Numa de minhas caminhadas pelo bairro surgiu-me uma placa aterradora: “encerramos nossas atividades”, dizia o aviso na agência do correio.
Antes de prosseguir, duas explicações necessárias.
Primeiro, sobre as caminhadas. Sou do tipo que caminha muito, mas não ando a esmo. Sei dos benefícios à saúde que aporta o hábito de vestir caros assessórios atléticos (do tênis ao medidor cardíaco) e sair correndo por aí. Mas um conflito ainda irresolvido entre a consciência e o corpo me paralisa. Não consigo arredar pé de não arredar o pé.
Já passear é outra coisa. Quando viajo, após o check-in no hotel, a primeira coisa é caminhar pelas redondezas. Um passeio exploratório para respirar o ar local, sentir os cheiros, absorver os ruídos, assimilar a paisagem, colocar no radar os bares mais próximos (antigamente também as bancas de jornal).
Mas acordar, paramentar-me para a guerra contra a inelutabilidade dos anos e sair correndo sem rumo me traz um desânimo que beira o desespero. Sei dos benefícios de ir até a esteira e correr ali um par de horas por semana. Até tento vez ou outra. Mas enquanto amigos juram que logo, logo o corpo produzirá deliciosa endorfina (que não à toa rima com morfina), creio que me falta o metabolismo para tal (talvez uma versão injetável?).
Já percorri vários Ibirapueras em busca do barato autoproduzido, mas nunca cheguei ao tal nirvana. Tudo o que sinto é o suor esguichando meus neurônios longe aos borbotões, enquanto vejo, no espelho, um hamster (com a minha cara!) correndo e correndo sem sair do lugar.
Os neurônios que se esvaem tento compensar ouvindo livros para treinar meu inglês —como “Catching Fire” (“Pegando Fogo: Por Que Cozinhar nos Tornou Humanos”), de Richard Wrangham, ou “The Robots of Dawn” (“Os Robôs da Alvorada”), de Isaac Asimov —que recomendo, especialmente lidos num bom sofá.
Fica assim esclarecido (voltando ao início da crônica) o que eu estava fazendo: caminhando, não correndo como um fugitivo. Porque adoro caminhar, sempre com algum objetivo (ir à feira, ao dentista, espairecer com um charuto etc.).
E, aqui, cabe a segunda explicação, para a espantosa informação de haver uma “agência de correio que eu tanto frequentava”. Que dinossauro é esse? Como o espaço é curto, peço vênia para não explicar aos mais jovens o que é correio (e cartas de papel). Esclareço apenas que não é só uma instituição nostálgica, mas também muito útil. E como tenho boas lembranças de correios pelo mundo, sempre a utilizo.

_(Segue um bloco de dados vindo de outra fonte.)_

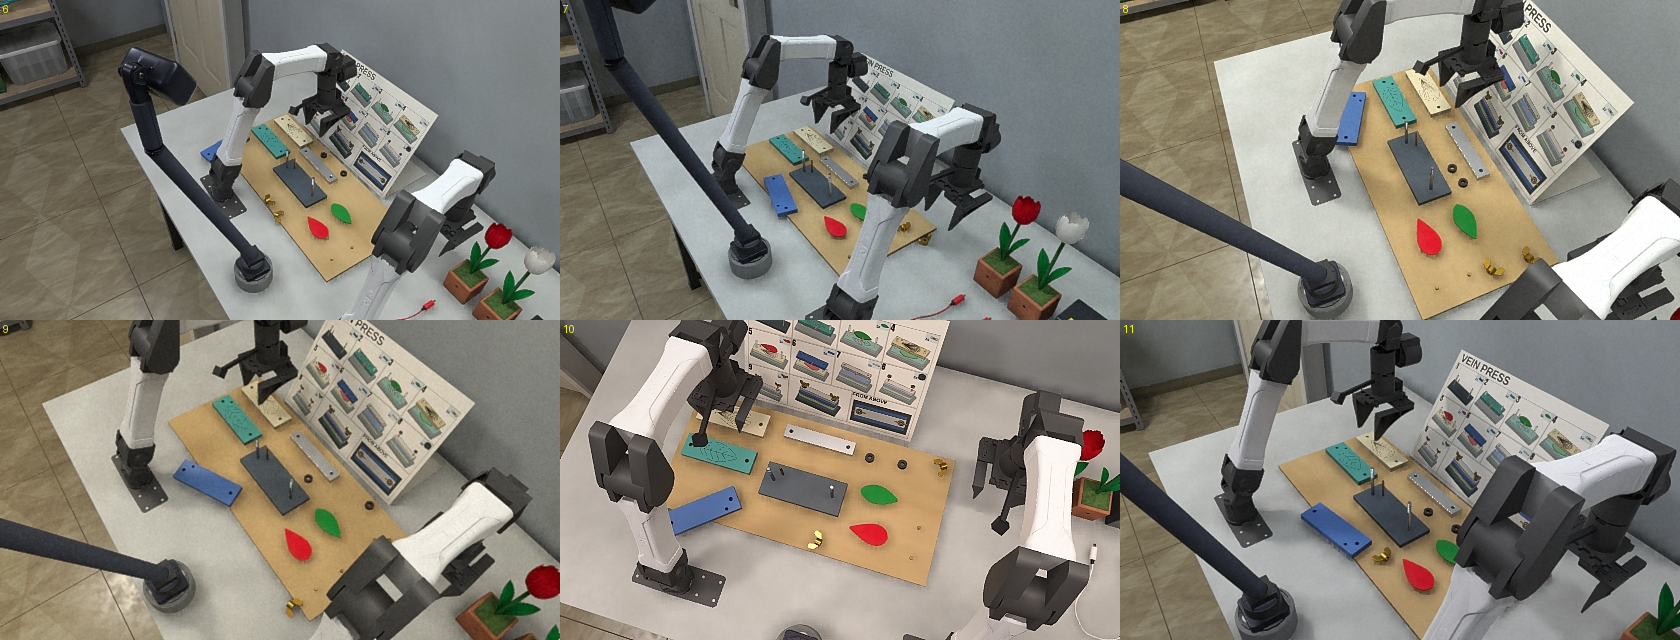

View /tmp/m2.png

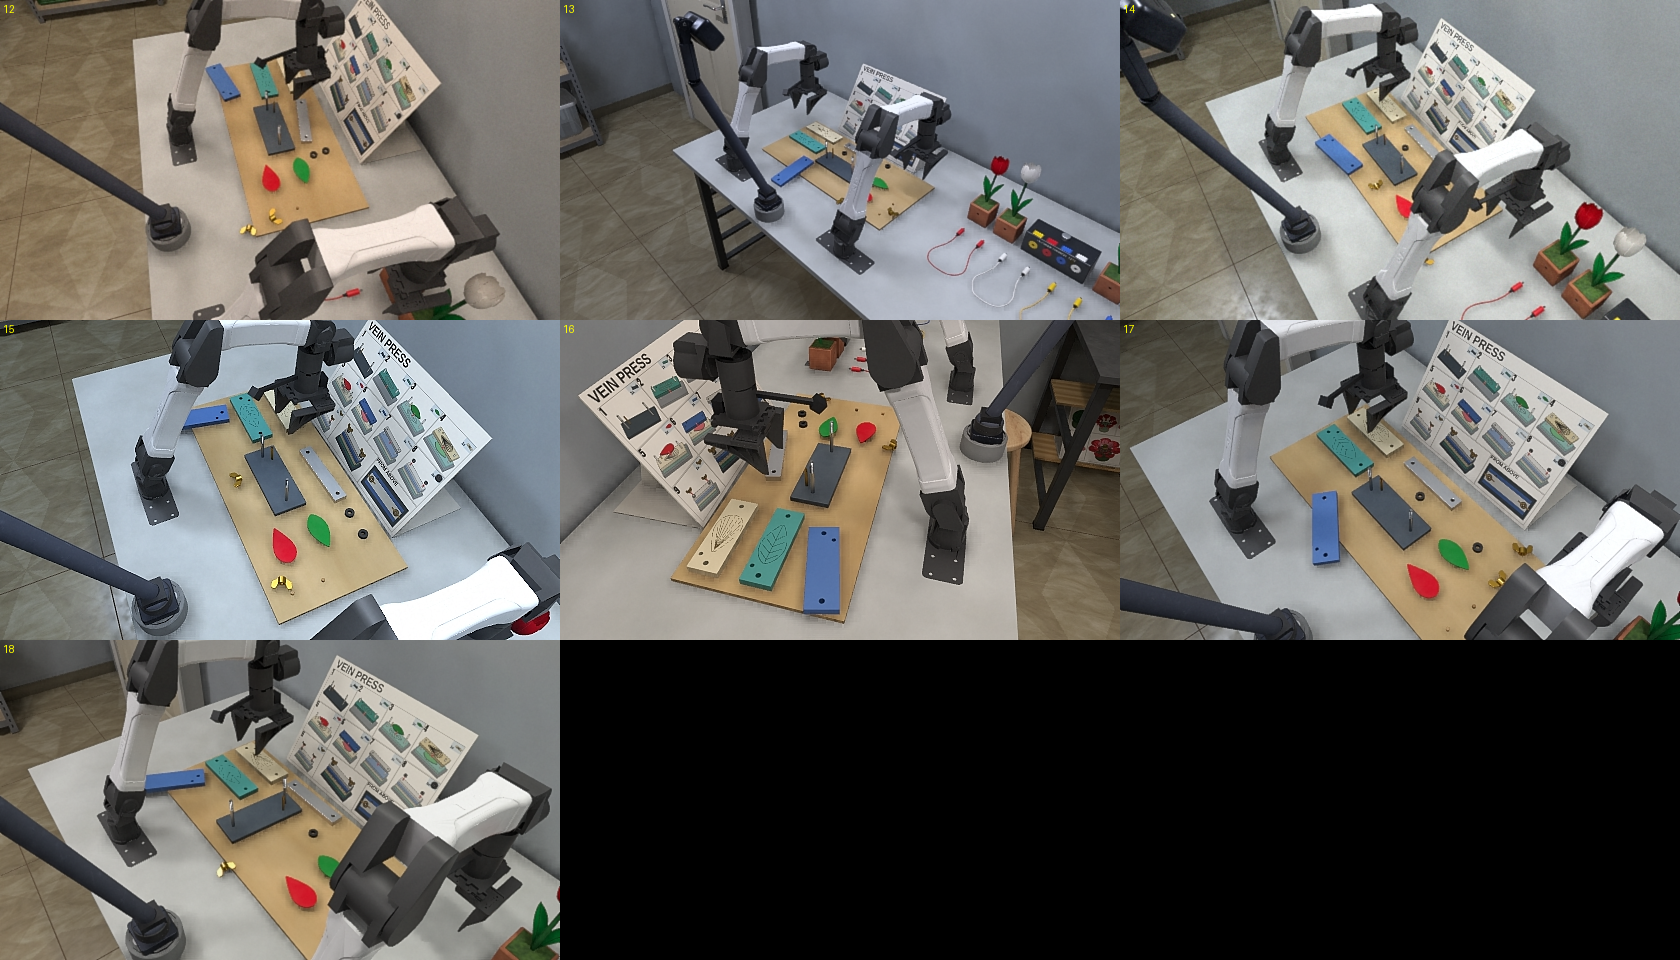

Por exemplo, se preciso mandar algum documento, em vez de gastar com um motoboy, coloco-o num envelope, dou um passeio pelo bairro e resolvo o problema por R$ 1,30. Também já mandei meu laptop para um reparo usando o correio: sem carro, trânsito, estacionamento... apenas uma saudável caminhada no bairro.
O fechamento da agência da minha calçada (nada incurável, há outra a 20 minutos de caminhada) me fez lembrar do tempo em que, em viagens a Paris, eu frequentava o PTT (o correio de lá) para tudo: mandar cartões-postais, receber remessas de dinheiro e enviar livros para mim mesmo —mais barato do que pagar excesso de bagagem no avião. Os volumes iam por navio para o Brasil, sendo recebidos aqui, como um tesouro, semanas depois.
O mesmo eu fazia nos Estados Unidos, nos congressos de uma associação internacional: mais ágeis, eles já instalavam uma agência de correio na livraria. (Dos livros, o único que trouxe comigo no avião tinha uma preciosa dedicatória assinada por Julia Child.)
Na França o correio sempre foi impecável. Tinha até um serviço que me deixava boquiaberto, o pneumatique, invenção inglesa: uma rede do século 19 com 500 km de tubos cruzando a cidade, transportando documentos em cápsulas movidas por ar comprimido. O sistema existe até hoje, mas só dentro de empresas, como hospitais (inclusive no Brasil).
Outra inovação francesa era o Minitel: um aparelhinho com tela acoplado à rede telefônica, que todos tinham em casa para consultar endereços, horários de trem, o que precisasse. Tão prático e eficiente que, mais tarde, creio que a França foi o país rico que mais demorou a adotar a internet em massa, já que tinham outra rede de informações.
À minha volta no bairro, já se extinguiu uma quitanda, um açougue, um botequim, dois mercados, mas sobrevivem bancas de jornal, barbeiro (para quê, mesmo?), e, de toda forma, o correio só foi para um pouco mais longe —pernas, para que te quero.
Texto de Josimar Melo, na Folha de São Paulo.